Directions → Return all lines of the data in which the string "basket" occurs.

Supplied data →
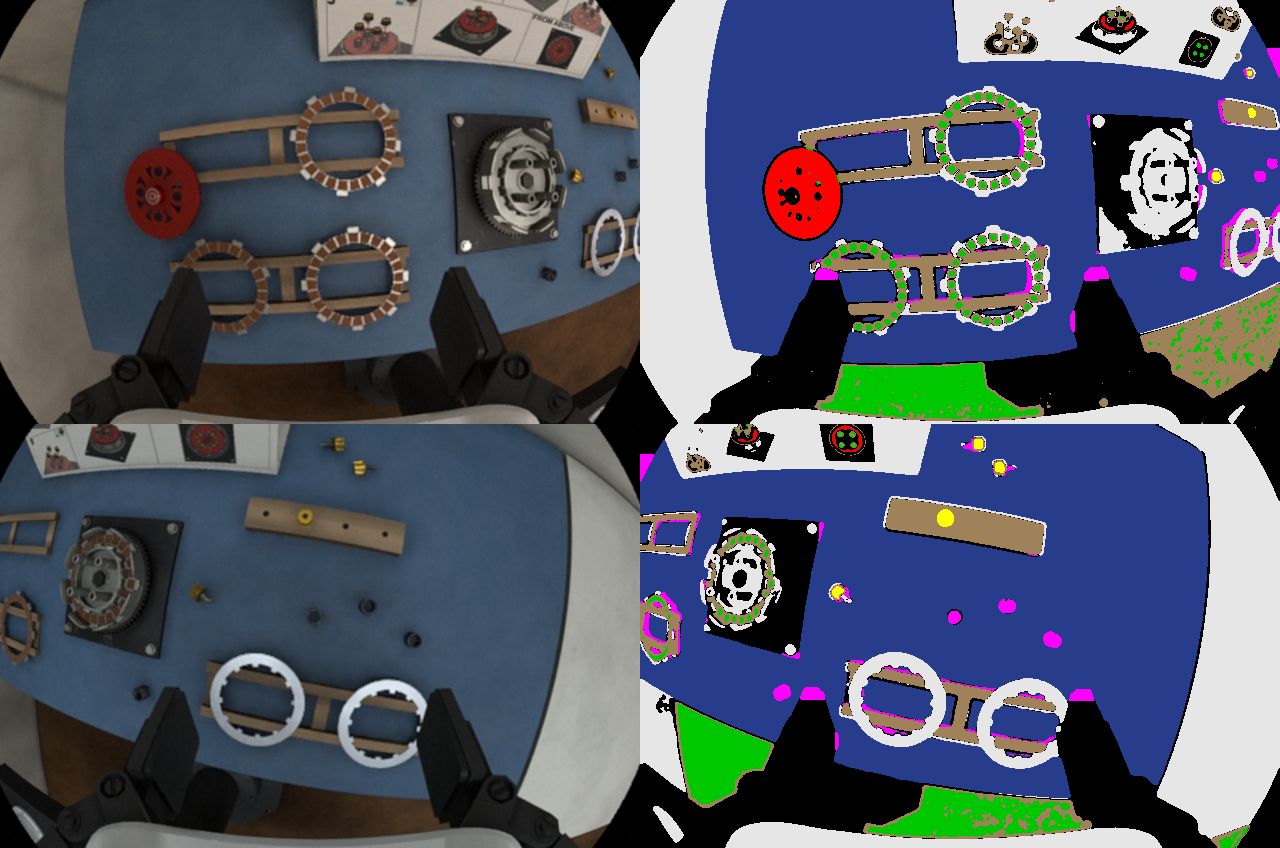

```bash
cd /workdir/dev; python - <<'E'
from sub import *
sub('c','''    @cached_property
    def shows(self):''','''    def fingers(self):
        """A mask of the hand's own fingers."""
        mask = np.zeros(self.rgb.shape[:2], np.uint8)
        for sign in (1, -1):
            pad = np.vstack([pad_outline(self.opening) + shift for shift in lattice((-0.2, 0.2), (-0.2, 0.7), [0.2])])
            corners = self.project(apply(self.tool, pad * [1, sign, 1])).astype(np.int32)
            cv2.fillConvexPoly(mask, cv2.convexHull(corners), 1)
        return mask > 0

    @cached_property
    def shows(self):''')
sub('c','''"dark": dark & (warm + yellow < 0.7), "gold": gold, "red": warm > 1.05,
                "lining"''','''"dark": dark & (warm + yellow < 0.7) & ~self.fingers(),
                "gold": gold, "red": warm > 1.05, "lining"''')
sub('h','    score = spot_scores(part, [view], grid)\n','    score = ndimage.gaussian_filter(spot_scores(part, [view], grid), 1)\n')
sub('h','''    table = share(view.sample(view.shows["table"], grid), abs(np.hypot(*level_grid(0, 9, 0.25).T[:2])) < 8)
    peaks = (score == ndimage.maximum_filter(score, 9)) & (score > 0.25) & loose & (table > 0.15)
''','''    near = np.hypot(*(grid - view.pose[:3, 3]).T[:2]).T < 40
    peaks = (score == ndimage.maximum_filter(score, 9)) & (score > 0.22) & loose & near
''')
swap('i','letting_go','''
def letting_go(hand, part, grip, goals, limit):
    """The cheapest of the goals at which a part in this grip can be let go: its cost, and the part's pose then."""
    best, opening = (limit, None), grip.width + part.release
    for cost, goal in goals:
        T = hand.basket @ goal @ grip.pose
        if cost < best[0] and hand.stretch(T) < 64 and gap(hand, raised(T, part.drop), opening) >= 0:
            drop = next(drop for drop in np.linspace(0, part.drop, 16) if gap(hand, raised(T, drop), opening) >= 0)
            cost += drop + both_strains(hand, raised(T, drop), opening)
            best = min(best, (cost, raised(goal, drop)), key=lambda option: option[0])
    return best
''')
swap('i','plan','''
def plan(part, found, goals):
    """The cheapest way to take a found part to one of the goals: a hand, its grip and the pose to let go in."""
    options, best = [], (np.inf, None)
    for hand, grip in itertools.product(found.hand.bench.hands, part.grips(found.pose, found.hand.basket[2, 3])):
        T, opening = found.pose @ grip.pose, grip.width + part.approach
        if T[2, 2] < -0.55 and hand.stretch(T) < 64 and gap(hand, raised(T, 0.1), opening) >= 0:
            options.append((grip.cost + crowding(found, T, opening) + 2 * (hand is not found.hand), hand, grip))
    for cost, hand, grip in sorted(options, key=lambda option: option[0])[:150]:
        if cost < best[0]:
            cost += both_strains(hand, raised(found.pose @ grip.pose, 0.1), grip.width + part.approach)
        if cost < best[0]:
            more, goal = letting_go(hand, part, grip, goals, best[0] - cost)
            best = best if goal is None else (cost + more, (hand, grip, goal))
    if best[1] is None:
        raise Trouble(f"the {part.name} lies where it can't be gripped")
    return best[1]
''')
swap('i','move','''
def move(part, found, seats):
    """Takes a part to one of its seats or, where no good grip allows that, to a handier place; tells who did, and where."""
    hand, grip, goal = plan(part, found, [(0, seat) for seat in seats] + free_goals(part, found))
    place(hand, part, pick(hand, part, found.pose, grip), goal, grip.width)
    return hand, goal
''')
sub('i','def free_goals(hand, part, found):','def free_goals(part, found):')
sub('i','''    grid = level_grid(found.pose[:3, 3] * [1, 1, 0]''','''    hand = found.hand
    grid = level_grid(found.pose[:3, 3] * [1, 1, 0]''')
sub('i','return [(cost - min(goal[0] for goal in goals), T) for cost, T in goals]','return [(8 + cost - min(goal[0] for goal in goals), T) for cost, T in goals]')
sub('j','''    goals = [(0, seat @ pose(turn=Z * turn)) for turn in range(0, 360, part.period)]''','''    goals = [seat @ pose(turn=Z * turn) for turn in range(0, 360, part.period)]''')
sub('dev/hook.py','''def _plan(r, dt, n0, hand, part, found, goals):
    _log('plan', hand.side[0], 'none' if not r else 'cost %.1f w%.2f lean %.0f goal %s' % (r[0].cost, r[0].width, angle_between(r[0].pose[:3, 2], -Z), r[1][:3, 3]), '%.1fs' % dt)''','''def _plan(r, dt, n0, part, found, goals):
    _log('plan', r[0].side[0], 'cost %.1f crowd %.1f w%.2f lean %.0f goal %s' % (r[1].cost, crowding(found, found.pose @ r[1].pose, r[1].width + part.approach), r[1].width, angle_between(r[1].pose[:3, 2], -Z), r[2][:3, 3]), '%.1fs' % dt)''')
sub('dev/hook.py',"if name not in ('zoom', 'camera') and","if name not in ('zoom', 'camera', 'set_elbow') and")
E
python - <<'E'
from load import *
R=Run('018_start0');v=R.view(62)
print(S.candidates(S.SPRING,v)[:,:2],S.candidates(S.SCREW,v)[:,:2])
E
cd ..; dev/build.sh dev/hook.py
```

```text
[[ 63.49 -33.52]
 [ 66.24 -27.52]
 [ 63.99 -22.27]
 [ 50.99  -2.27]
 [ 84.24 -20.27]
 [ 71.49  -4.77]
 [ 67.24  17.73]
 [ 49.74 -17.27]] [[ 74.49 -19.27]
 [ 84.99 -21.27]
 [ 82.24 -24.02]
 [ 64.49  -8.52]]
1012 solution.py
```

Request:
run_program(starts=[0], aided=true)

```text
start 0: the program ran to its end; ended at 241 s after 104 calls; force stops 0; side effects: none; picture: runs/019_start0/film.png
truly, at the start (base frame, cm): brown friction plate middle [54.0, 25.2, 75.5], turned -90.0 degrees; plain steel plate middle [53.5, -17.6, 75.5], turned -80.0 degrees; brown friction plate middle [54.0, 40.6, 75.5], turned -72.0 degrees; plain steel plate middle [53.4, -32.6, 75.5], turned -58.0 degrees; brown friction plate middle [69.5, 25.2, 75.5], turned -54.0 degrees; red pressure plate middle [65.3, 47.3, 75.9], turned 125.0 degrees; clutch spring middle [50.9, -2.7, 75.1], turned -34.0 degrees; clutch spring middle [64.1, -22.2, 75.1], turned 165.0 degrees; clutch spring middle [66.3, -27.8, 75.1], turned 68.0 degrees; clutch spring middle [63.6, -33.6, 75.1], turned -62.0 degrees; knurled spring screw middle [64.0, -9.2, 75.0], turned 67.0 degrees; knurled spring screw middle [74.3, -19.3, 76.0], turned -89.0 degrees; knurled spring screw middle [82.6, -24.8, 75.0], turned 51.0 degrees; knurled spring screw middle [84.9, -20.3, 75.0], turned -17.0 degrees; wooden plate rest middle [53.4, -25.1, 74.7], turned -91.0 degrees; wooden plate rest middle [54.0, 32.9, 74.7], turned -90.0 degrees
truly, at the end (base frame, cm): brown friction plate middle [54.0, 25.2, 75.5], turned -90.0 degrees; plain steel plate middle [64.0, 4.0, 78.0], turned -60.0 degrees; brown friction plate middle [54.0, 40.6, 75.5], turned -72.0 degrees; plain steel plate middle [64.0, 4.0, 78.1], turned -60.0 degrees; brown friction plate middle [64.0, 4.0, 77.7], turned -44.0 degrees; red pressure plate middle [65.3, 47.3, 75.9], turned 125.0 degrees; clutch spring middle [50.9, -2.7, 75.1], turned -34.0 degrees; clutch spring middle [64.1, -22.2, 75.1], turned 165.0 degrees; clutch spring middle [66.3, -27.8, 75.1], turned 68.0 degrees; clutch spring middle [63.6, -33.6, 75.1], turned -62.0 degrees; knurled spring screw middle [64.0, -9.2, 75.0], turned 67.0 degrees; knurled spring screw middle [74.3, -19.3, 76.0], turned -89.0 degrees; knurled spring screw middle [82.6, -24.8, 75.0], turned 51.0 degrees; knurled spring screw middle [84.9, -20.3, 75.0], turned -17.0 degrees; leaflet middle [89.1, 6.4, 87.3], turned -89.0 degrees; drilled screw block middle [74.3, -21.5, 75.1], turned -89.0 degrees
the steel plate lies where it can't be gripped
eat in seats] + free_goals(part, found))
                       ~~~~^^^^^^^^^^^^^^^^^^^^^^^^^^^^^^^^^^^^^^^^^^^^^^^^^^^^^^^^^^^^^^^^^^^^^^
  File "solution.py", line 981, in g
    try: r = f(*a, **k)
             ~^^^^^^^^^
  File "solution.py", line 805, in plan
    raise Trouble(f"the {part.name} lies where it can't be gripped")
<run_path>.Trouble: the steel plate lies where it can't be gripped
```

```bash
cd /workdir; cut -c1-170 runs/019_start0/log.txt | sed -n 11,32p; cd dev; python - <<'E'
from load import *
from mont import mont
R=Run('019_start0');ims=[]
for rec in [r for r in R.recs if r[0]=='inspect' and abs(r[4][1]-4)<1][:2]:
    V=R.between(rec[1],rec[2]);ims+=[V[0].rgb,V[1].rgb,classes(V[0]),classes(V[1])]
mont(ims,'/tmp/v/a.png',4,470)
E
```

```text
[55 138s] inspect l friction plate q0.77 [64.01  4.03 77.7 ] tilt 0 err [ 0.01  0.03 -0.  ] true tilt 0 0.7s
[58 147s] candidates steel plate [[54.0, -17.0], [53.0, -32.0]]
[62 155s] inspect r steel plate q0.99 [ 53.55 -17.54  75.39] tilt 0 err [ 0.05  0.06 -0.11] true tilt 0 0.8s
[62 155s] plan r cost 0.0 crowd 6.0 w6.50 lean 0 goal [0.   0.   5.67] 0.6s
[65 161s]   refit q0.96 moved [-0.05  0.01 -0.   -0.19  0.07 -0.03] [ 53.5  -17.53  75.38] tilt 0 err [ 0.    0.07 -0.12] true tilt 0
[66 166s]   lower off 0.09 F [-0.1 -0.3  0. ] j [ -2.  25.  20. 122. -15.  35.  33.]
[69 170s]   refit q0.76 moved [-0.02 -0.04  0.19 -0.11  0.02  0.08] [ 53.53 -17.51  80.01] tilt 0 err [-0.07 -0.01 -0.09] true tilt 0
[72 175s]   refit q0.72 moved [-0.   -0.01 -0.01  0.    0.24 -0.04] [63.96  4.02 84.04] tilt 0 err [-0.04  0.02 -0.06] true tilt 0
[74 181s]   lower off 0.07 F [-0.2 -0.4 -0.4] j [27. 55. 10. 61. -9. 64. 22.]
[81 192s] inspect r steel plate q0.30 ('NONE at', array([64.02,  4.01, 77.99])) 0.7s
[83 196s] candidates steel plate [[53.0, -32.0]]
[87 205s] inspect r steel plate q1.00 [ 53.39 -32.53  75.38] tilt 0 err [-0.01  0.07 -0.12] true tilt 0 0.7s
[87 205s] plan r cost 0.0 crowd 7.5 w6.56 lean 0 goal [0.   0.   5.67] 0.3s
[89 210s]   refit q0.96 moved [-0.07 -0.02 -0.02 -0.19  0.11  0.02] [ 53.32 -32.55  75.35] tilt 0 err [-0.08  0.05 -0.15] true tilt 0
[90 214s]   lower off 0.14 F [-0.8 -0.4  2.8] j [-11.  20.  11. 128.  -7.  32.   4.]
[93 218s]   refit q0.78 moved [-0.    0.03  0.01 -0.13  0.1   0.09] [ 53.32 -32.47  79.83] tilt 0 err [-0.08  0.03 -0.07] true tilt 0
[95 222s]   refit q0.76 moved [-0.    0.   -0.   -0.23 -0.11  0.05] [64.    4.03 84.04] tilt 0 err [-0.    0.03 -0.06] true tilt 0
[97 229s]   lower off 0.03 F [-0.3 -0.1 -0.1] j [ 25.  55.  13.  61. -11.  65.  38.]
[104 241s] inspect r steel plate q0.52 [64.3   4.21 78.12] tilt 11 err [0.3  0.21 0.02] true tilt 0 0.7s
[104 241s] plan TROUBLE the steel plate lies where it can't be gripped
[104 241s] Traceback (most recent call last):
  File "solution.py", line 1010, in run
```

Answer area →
        T = hand.basket @ goal @ grip.pose
    for hand, grip in itertools.product(found.hand.bench.hands, part.grips(found.pose, found.hand.basket[2, 3])):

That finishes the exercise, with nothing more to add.